On characteristic forms of positive vector bundles, mixed discriminants and pushforward identities

TL;DR

This paper proves positivity results for Schur polynomials in Chern forms of certain positive vector bundles, introduces new pushforward identities for characteristic forms, and explores limitations in characterizing positivity via Schur polynomials.

Contribution

It establishes differential-geometric positivity results for Schur polynomials, introduces refined pushforward identities, and analyzes the limitations of using Schur polynomials to characterize vector bundle positivity.

Findings

Schur polynomials in Chern forms of Nakano positive bundles are positive.

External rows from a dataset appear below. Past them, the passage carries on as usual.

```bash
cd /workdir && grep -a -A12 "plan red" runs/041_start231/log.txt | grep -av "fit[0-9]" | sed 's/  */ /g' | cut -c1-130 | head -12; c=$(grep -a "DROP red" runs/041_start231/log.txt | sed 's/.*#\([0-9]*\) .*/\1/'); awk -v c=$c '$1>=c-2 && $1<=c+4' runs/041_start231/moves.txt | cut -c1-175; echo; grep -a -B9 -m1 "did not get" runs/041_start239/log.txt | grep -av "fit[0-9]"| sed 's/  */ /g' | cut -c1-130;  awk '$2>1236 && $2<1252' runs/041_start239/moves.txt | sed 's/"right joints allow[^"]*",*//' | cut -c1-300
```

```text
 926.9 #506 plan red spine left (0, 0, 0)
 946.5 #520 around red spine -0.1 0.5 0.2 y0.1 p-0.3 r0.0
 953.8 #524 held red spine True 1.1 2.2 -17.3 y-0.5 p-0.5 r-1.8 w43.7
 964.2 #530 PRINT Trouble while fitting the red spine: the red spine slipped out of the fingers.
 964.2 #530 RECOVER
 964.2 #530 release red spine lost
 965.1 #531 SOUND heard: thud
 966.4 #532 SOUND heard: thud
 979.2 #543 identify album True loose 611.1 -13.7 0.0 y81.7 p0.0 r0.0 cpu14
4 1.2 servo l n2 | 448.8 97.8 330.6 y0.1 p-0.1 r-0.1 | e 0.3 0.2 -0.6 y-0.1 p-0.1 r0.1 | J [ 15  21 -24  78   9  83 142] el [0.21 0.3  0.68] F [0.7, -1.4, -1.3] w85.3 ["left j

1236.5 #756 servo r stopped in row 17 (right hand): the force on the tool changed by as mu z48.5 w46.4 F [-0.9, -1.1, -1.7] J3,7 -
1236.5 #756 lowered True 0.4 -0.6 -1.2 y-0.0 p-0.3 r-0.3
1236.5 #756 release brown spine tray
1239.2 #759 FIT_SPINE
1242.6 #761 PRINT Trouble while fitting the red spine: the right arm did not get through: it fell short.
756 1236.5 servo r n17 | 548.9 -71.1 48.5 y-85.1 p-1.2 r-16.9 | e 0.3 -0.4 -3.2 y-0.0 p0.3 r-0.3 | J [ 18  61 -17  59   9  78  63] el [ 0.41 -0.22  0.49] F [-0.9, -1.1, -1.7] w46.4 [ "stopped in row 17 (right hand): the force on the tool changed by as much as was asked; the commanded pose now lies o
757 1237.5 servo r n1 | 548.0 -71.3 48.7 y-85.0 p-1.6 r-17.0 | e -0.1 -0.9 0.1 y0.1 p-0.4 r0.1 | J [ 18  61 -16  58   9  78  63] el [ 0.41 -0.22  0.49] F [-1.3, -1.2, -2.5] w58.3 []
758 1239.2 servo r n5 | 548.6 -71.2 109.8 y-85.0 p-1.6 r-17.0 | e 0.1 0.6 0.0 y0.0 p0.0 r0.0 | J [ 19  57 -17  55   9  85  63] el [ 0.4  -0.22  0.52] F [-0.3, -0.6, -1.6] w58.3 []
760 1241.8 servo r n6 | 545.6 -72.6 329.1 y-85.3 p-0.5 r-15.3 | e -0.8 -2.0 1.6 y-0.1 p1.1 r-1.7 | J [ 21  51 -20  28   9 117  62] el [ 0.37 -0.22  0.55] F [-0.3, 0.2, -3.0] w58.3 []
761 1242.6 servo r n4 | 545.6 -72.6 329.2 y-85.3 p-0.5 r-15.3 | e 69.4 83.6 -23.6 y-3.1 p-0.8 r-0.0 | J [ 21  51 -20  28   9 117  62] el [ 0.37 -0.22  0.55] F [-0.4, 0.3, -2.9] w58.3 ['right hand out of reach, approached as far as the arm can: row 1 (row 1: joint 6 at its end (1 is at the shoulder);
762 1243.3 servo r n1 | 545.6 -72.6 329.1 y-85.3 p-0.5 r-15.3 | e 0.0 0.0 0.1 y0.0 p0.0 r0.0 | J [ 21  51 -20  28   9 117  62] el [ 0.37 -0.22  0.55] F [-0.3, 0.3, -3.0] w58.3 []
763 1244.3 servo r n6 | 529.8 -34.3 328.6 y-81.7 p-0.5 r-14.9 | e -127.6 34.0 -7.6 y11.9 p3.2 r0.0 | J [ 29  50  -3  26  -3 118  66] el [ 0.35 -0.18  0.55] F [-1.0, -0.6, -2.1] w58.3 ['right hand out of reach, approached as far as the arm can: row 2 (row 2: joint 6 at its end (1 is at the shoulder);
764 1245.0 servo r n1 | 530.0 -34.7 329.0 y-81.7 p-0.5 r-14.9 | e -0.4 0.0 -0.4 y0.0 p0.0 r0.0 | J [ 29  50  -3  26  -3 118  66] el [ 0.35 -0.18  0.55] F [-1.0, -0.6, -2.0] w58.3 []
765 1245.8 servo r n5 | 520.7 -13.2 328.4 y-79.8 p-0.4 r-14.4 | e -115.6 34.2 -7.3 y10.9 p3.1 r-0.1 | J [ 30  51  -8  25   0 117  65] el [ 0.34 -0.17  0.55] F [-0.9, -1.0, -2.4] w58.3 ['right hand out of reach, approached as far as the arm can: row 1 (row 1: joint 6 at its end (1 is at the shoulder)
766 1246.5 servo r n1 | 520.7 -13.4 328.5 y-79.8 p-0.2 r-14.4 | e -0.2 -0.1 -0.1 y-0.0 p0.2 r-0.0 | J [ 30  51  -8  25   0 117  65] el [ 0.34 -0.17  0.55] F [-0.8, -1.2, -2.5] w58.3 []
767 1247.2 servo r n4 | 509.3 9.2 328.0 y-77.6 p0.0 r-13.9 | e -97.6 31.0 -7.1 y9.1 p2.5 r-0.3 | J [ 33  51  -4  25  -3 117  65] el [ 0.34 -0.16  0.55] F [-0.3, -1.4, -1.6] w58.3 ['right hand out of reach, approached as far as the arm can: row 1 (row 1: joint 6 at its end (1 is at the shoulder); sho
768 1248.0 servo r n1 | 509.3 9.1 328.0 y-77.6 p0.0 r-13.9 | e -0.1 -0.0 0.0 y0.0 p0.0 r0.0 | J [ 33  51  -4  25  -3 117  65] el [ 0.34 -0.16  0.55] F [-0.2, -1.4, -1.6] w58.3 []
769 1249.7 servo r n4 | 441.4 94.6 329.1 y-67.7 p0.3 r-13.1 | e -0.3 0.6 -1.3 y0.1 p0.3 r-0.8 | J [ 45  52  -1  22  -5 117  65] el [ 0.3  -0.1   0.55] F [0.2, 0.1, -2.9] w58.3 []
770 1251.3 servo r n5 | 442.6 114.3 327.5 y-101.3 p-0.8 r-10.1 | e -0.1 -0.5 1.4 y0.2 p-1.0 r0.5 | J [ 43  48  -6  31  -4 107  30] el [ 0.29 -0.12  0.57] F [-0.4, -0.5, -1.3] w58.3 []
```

Schur polynomials in Griffiths positive bundles are weakly-positive under certain conditions.

Positivity of Schur polynomials does not characterize Griffiths positivity over complex surfaces.

Abstract

We prove that Schur polynomials in Chern forms of Nakano and dual Nakano positive vector bundles are positive as differential forms. Moreover, modulo a statement about the positivity of a "double mixed discriminant" of linear operators on matrices, which preserve the cone of positive definite matrices, we establish that Schur polynomials in Chern forms of Griffiths positive vector bundles are weakly-positive as differential forms. This provides differential-geometric versions of Fulton-Lazarsfeld inequalities for ample vector bundles.An interpretation of positivity conditions for vector bundles through operator theory is in the core of our approach. Another important step in our proof is to establish a certain pushforward identity for characteristic forms, refining the determinantal formula of Kempf-Laksov for homolorphic vector bundles on the level of differential forms. In the same vein, we establish a local version of Jacobi-Trudi identity.Then we study the inverse problem and show that already for vector bundles over complex surfaces, one cannot characterize Griffiths positivity (and even ampleness) through the positivity of Schur polynomials, even if one takes into consideration all quotients of a vector bundle.